On our way back to Galle, we swing past The Bentota Turtle Hatchery to see the famous snow white albino turtle ('One in a million, just like Michael Jackson,' jokes Kingsley) and watch the 24-hour old baby turtles being guided back to the sea under the cover of darkness, protected by the wardens.
After a few days, we drive three hours east along the spectacular southern coastal road for one night at Coco Tangalla — a pretty boutique beach villa with four rooms overlooking Tangalla Bay.
It's wilder here and less touristy, and the enormous palm trees and ocean breeze make it feel like Hawaii.

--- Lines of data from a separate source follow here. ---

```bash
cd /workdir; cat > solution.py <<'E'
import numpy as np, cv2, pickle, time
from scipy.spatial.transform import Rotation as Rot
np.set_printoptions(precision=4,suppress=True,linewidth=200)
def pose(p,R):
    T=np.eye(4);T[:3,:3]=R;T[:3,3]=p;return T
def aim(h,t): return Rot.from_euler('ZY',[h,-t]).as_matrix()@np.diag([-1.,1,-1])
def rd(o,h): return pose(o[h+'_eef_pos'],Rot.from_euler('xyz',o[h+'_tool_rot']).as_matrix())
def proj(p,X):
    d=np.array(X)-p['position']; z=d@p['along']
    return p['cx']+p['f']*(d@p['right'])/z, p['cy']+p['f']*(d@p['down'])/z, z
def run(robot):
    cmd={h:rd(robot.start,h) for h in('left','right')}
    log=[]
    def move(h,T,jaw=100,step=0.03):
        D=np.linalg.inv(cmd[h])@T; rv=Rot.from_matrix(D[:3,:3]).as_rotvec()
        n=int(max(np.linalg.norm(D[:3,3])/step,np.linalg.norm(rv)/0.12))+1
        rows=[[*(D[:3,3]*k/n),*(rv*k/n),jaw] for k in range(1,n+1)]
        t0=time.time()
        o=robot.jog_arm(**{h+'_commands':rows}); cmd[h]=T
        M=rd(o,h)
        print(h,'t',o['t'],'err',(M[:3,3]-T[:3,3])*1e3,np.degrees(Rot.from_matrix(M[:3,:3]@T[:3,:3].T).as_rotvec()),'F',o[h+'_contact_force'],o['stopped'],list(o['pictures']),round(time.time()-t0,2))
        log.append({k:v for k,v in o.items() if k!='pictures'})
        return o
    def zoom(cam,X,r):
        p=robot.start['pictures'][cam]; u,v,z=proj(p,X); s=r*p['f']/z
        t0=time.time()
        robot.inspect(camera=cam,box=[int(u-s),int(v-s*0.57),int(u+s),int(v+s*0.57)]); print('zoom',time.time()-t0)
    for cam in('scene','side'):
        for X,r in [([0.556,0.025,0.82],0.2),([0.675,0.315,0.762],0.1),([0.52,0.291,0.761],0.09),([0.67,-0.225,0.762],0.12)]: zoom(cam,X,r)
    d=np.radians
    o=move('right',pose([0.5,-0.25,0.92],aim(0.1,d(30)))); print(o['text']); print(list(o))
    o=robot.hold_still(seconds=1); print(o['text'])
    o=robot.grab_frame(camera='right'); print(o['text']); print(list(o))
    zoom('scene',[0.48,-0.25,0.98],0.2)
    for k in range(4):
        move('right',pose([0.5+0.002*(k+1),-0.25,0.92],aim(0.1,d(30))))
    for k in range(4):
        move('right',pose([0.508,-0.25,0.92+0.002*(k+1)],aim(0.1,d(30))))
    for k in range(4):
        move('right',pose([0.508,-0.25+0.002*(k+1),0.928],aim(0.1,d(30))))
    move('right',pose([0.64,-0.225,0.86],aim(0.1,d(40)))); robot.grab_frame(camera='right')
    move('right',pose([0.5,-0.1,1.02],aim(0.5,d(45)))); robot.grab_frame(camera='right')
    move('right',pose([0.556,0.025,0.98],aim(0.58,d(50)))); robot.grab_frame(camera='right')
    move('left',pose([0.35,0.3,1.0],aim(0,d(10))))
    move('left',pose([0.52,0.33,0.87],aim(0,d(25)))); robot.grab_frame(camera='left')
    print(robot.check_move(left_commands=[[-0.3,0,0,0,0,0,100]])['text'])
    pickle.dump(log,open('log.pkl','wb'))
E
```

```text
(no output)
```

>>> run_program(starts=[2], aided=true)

Our final hotel is Ellerton, seven hours drive north from Tangalle (and 2,400ft above sea level), set in the spectacular tea plantations above Kandy.
It's a long drive, but you won't regret it.
It is owned by a British couple, Richard and Cary Goode, and the gardens are immaculately kept in eight acres of what used to be a colonial tea estate.
Bicycle rides, bird-watching from the balconies, tea-tasting and home cooked food make this an excellent choice for adventurous couples and the artistic crowd (Christian Louboutin, the shoe designer, stayed here last year), especially if you like painting, drawing or just gazing through your binoculars at the Alagalla mountains.
It also offers easy access to Kandy's Temple of the Tooth (containing the relic of the tooth of Buddha) and botanical gardens, 30 minutes away.
Sri Lanka has come out of the shadows of civil war and political unrest.
Last year marked the tenth anniversary of the devastating Tsunami and a new president was elected in January. Optimism is in the air — and rightly so.